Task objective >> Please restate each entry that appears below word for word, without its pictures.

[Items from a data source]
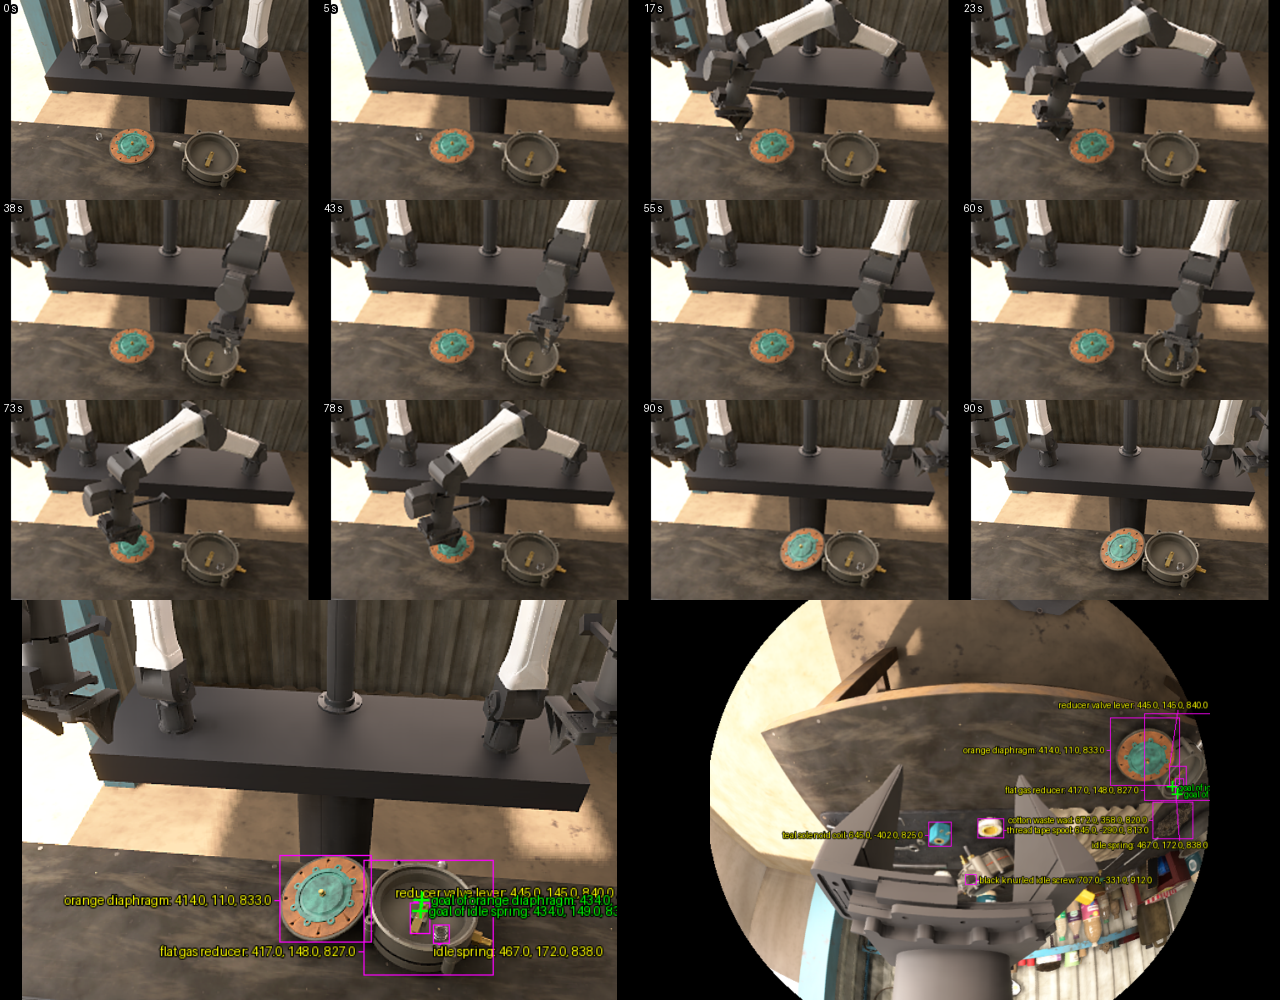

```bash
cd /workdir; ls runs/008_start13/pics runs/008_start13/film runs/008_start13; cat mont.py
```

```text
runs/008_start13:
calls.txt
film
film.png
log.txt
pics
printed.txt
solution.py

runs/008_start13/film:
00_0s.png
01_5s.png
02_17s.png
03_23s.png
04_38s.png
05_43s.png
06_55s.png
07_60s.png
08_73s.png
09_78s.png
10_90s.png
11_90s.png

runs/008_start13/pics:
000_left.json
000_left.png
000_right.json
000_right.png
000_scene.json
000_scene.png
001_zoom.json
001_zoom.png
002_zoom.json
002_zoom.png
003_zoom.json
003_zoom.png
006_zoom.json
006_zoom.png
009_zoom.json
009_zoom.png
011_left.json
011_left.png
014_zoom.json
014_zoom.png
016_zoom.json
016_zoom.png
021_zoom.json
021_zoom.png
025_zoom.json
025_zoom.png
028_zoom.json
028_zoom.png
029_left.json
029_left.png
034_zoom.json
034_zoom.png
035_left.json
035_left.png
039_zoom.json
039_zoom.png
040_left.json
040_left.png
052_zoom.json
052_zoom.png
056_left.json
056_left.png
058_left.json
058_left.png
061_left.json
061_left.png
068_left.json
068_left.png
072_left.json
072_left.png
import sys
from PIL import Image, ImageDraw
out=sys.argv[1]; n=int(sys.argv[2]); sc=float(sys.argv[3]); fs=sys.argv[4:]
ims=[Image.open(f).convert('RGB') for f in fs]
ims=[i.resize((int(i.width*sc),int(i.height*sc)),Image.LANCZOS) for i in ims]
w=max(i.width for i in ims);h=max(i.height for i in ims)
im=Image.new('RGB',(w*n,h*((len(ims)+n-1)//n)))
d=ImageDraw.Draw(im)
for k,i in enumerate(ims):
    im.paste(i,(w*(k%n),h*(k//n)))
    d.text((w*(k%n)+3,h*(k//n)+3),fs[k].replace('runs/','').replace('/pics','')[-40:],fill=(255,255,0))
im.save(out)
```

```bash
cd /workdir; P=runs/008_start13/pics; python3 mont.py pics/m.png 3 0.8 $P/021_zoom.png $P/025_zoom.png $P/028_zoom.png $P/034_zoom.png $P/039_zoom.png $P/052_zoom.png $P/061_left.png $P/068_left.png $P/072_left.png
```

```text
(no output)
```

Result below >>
```bash
cd /workdir; ls runs/008_start13/pics runs/008_start13/film runs/008_start13; cat mont.py
```

```text
runs/008_start13:
calls.txt
film
film.png
log.txt
pics
printed.txt
solution.py

runs/008_start13/film:
00_0s.png
01_5s.png
02_17s.png
03_23s.png
04_38s.png
05_43s.png
06_55s.png
07_60s.png
08_73s.png
09_78s.png
10_90s.png
11_90s.png

runs/008_start13/pics:
000_left.json
000_left.png
000_right.json
000_right.png
000_scene.json
000_scene.png
001_zoom.json
001_zoom.png
002_zoom.json
002_zoom.png
003_zoom.json
003_zoom.png
006_zoom.json
006_zoom.png
009_zoom.json
009_zoom.png
011_left.json
011_left.png
014_zoom.json
014_zoom.png
016_zoom.json
016_zoom.png
021_zoom.json
021_zoom.png
025_zoom.json
025_zoom.png
028_zoom.json
028_zoom.png
029_left.json
029_left.png
034_zoom.json
034_zoom.png
035_left.json
035_left.png
039_zoom.json
039_zoom.png
040_left.json
040_left.png
052_zoom.json
052_zoom.png
056_left.json
056_left.png
058_left.json
058_left.png
061_left.json
061_left.png
068_left.json
068_left.png
072_left.json
072_left.png
import sys
from PIL import Image, ImageDraw
out=sys.argv[1]; n=int(sys.argv[2]); sc=float(sys.argv[3]); fs=sys.argv[4:]
ims=[Image.open(f).convert('RGB') for f in fs]
ims=[i.resize((int(i.width*sc),int(i.height*sc)),Image.LANCZOS) for i in ims]
w=max(i.width for i in ims);h=max(i.height for i in ims)
im=Image.new('RGB',(w*n,h*((len(ims)+n-1)//n)))
d=ImageDraw.Draw(im)
for k,i in enumerate(ims):
    im.paste(i,(w*(k%n),h*(k//n)))
    d.text((w*(k%n)+3,h*(k//n)+3),fs[k].replace('runs/','').replace('/pics','')[-40:],fill=(255,255,0))
im.save(out)
```

```bash
cd /workdir; P=runs/008_start13/pics; python3 mont.py pics/m.png 3 0.8 $P/021_zoom.png $P/025_zoom.png $P/028_zoom.png $P/034_zoom.png $P/039_zoom.png $P/052_zoom.png $P/061_left.png $P/068_left.png $P/072_left.png
```

```text
(no output)
```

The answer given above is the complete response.